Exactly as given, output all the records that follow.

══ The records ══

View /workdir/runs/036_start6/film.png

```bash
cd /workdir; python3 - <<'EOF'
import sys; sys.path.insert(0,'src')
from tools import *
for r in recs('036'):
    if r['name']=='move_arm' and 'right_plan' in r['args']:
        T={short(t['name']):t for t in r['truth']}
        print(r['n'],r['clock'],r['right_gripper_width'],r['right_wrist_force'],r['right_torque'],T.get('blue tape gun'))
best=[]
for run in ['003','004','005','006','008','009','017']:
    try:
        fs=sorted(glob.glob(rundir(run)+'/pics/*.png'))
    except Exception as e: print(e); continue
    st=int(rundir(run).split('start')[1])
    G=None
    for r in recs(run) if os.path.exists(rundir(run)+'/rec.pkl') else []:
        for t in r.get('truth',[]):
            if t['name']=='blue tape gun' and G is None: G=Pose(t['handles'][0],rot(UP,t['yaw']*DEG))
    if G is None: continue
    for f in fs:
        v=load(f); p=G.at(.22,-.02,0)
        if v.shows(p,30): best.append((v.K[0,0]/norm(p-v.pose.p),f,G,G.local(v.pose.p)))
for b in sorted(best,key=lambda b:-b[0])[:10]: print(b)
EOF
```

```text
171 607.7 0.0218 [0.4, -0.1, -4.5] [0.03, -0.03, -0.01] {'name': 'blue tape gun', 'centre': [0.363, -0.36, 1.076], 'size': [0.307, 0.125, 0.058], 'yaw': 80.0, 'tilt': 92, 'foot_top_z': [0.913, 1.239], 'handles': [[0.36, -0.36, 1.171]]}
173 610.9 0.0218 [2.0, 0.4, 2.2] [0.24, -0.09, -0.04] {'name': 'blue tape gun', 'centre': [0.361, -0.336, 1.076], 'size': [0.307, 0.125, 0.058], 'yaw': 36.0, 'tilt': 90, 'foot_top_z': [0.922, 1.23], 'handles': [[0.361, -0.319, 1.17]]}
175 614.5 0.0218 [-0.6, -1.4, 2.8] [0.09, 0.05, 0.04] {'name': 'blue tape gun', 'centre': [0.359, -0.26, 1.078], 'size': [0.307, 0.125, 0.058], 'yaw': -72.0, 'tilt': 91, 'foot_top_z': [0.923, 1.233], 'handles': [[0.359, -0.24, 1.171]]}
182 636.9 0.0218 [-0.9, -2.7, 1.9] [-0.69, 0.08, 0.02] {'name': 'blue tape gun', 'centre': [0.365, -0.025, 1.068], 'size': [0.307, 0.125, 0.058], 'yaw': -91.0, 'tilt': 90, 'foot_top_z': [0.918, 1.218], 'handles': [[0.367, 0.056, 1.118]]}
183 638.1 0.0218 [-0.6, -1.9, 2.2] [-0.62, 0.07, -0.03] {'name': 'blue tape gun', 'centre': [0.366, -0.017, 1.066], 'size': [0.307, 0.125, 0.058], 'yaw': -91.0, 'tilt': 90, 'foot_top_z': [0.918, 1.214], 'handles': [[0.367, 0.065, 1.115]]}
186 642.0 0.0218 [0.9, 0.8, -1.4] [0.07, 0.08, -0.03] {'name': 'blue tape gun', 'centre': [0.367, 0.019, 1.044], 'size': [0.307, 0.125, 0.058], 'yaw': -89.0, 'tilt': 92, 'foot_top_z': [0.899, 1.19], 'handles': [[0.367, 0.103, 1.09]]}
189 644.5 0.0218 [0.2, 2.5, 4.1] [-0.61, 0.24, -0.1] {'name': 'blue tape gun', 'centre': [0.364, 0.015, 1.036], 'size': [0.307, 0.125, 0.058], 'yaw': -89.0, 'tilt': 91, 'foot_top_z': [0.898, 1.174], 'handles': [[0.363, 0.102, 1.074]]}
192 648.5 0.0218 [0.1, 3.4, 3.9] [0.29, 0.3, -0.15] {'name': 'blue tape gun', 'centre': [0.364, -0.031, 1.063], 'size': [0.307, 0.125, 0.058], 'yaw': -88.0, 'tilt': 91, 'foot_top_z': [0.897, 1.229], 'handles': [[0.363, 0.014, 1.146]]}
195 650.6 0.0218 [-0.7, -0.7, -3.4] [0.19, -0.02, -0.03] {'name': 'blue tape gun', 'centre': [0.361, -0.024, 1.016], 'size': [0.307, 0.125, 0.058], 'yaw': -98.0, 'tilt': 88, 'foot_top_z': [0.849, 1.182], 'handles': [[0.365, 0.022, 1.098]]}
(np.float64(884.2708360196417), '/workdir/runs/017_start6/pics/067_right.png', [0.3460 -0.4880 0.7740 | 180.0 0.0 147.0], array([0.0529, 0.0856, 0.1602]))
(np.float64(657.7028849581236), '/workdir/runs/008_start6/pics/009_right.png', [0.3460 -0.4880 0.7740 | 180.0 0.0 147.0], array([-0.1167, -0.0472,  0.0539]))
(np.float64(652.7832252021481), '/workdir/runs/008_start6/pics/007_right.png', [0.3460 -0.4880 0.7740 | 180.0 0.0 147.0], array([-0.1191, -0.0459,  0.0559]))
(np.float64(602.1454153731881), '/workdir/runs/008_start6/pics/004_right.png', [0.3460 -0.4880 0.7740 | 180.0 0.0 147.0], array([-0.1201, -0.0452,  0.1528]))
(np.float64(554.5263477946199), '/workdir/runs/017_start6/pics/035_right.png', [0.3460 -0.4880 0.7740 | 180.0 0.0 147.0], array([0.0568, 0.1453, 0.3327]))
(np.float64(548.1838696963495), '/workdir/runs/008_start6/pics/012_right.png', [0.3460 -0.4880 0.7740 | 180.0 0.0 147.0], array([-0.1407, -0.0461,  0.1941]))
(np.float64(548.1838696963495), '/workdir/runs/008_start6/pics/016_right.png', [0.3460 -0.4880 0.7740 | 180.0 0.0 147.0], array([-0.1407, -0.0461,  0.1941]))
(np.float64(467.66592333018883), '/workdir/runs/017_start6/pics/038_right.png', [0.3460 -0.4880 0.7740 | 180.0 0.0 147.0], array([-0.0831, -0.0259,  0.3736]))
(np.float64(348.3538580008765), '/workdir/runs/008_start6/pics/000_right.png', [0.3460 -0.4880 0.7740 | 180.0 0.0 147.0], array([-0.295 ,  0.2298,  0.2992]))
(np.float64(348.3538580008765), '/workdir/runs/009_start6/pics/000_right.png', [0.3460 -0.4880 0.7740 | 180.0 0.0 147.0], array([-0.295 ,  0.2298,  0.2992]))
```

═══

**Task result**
View /workdir/runs/036_start6/film.png

```bash
cd /workdir; python3 - <<'EOF'
import sys; sys.path.insert(0,'src')
from tools import *
for r in recs('036'):
    if r['name']=='move_arm' and 'right_plan' in r['args']:
        T={short(t['name']):t for t in r['truth']}
        print(r['n'],r['clock'],r['right_gripper_width'],r['right_wrist_force'],r['right_torque'],T.get('blue tape gun'))
best=[]
for run in ['003','004','005','006','008','009','017']:
    try:
        fs=sorted(glob.glob(rundir(run)+'/pics/*.png'))
    except Exception as e: print(e); continue
    st=int(rundir(run).split('start')[1])
    G=None
    for r in recs(run) if os.path.exists(rundir(run)+'/rec.pkl') else []:
        for t in r.get('truth',[]):
            if t['name']=='blue tape gun' and G is None: G=Pose(t['handles'][0],rot(UP,t['yaw']*DEG))
    if G is None: continue
    for f in fs:
        v=load(f); p=G.at(.22,-.02,0)
        if v.shows(p,30): best.append((v.K[0,0]/norm(p-v.pose.p),f,G,G.local(v.pose.p)))
for b in sorted(best,key=lambda b:-b[0])[:10]: print(b)
EOF
```

```text
171 607.7 0.0218 [0.4, -0.1, -4.5] [0.03, -0.03, -0.01] {'name': 'blue tape gun', 'centre': [0.363, -0.36, 1.076], 'size': [0.307, 0.125, 0.058], 'yaw': 80.0, 'tilt': 92, 'foot_top_z': [0.913, 1.239], 'handles': [[0.36, -0.36, 1.171]]}
173 610.9 0.0218 [2.0, 0.4, 2.2] [0.24, -0.09, -0.04] {'name': 'blue tape gun', 'centre': [0.361, -0.336, 1.076], 'size': [0.307, 0.125, 0.058], 'yaw': 36.0, 'tilt': 90, 'foot_top_z': [0.922, 1.23], 'handles': [[0.361, -0.319, 1.17]]}
175 614.5 0.0218 [-0.6, -1.4, 2.8] [0.09, 0.05, 0.04] {'name': 'blue tape gun', 'centre': [0.359, -0.26, 1.078], 'size': [0.307, 0.125, 0.058], 'yaw': -72.0, 'tilt': 91, 'foot_top_z': [0.923, 1.233], 'handles': [[0.359, -0.24, 1.171]]}
182 636.9 0.0218 [-0.9, -2.7, 1.9] [-0.69, 0.08, 0.02] {'name': 'blue tape gun', 'centre': [0.365, -0.025, 1.068], 'size': [0.307, 0.125, 0.058], 'yaw': -91.0, 'tilt': 90, 'foot_top_z': [0.918, 1.218], 'handles': [[0.367, 0.056, 1.118]]}
183 638.1 0.0218 [-0.6, -1.9, 2.2] [-0.62, 0.07, -0.03] {'name': 'blue tape gun', 'centre': [0.366, -0.017, 1.066], 'size': [0.307, 0.125, 0.058], 'yaw': -91.0, 'tilt': 90, 'foot_top_z': [0.918, 1.214], 'handles': [[0.367, 0.065, 1.115]]}
186 642.0 0.0218 [0.9, 0.8, -1.4] [0.07, 0.08, -0.03] {'name': 'blue tape gun', 'centre': [0.367, 0.019, 1.044], 'size': [0.307, 0.125, 0.058], 'yaw': -89.0, 'tilt': 92, 'foot_top_z': [0.899, 1.19], 'handles': [[0.367, 0.103, 1.09]]}
189 644.5 0.0218 [0.2, 2.5, 4.1] [-0.61, 0.24, -0.1] {'name': 'blue tape gun', 'centre': [0.364, 0.015, 1.036], 'size': [0.307, 0.125, 0.058], 'yaw': -89.0, 'tilt': 91, 'foot_top_z': [0.898, 1.174], 'handles': [[0.363, 0.102, 1.074]]}
192 648.5 0.0218 [0.1, 3.4, 3.9] [0.29, 0.3, -0.15] {'name': 'blue tape gun', 'centre': [0.364, -0.031, 1.063], 'size': [0.307, 0.125, 0.058], 'yaw': -88.0, 'tilt': 91, 'foot_top_z': [0.897, 1.229], 'handles': [[0.363, 0.014, 1.146]]}
195 650.6 0.0218 [-0.7, -0.7, -3.4] [0.19, -0.02, -0.03] {'name': 'blue tape gun', 'centre': [0.361, -0.024, 1.016], 'size': [0.307, 0.125, 0.058], 'yaw': -98.0, 'tilt': 88, 'foot_top_z': [0.849, 1.182], 'handles': [[0.365, 0.022, 1.098]]}
(np.float64(884.2708360196417), '/workdir/runs/017_start6/pics/067_right.png', [0.3460 -0.4880 0.7740 | 180.0 0.0 147.0], array([0.0529, 0.0856, 0.1602]))
(np.float64(657.7028849581236), '/workdir/runs/008_start6/pics/009_right.png', [0.3460 -0.4880 0.7740 | 180.0 0.0 147.0], array([-0.1167, -0.0472,  0.0539]))
(np.float64(652.7832252021481), '/workdir/runs/008_start6/pics/007_right.png', [0.3460 -0.4880 0.7740 | 180.0 0.0 147.0], array([-0.1191, -0.0459,  0.0559]))
(np.float64(602.1454153731881), '/workdir/runs/008_start6/pics/004_right.png', [0.3460 -0.4880 0.7740 | 180.0 0.0 147.0], array([-0.1201, -0.0452,  0.1528]))
(np.float64(554.5263477946199), '/workdir/runs/017_start6/pics/035_right.png', [0.3460 -0.4880 0.7740 | 180.0 0.0 147.0], array([0.0568, 0.1453, 0.3327]))
(np.float64(548.1838696963495), '/workdir/runs/008_start6/pics/012_right.png', [0.3460 -0.4880 0.7740 | 180.0 0.0 147.0], array([-0.1407, -0.0461,  0.1941]))
(np.float64(548.1838696963495), '/workdir/runs/008_start6/pics/016_right.png', [0.3460 -0.4880 0.7740 | 180.0 0.0 147.0], array([-0.1407, -0.0461,  0.1941]))
(np.float64(467.66592333018883), '/workdir/runs/017_start6/pics/038_right.png', [0.3460 -0.4880 0.7740 | 180.0 0.0 147.0], array([-0.0831, -0.0259,  0.3736]))
(np.float64(348.3538580008765), '/workdir/runs/008_start6/pics/000_right.png', [0.3460 -0.4880 0.7740 | 180.0 0.0 147.0], array([-0.295 ,  0.2298,  0.2992]))
(np.float64(348.3538580008765), '/workdir/runs/009_start6/pics/000_right.png', [0.3460 -0.4880 0.7740 | 180.0 0.0 147.0], array([-0.295 ,  0.2298,  0.2992]))
```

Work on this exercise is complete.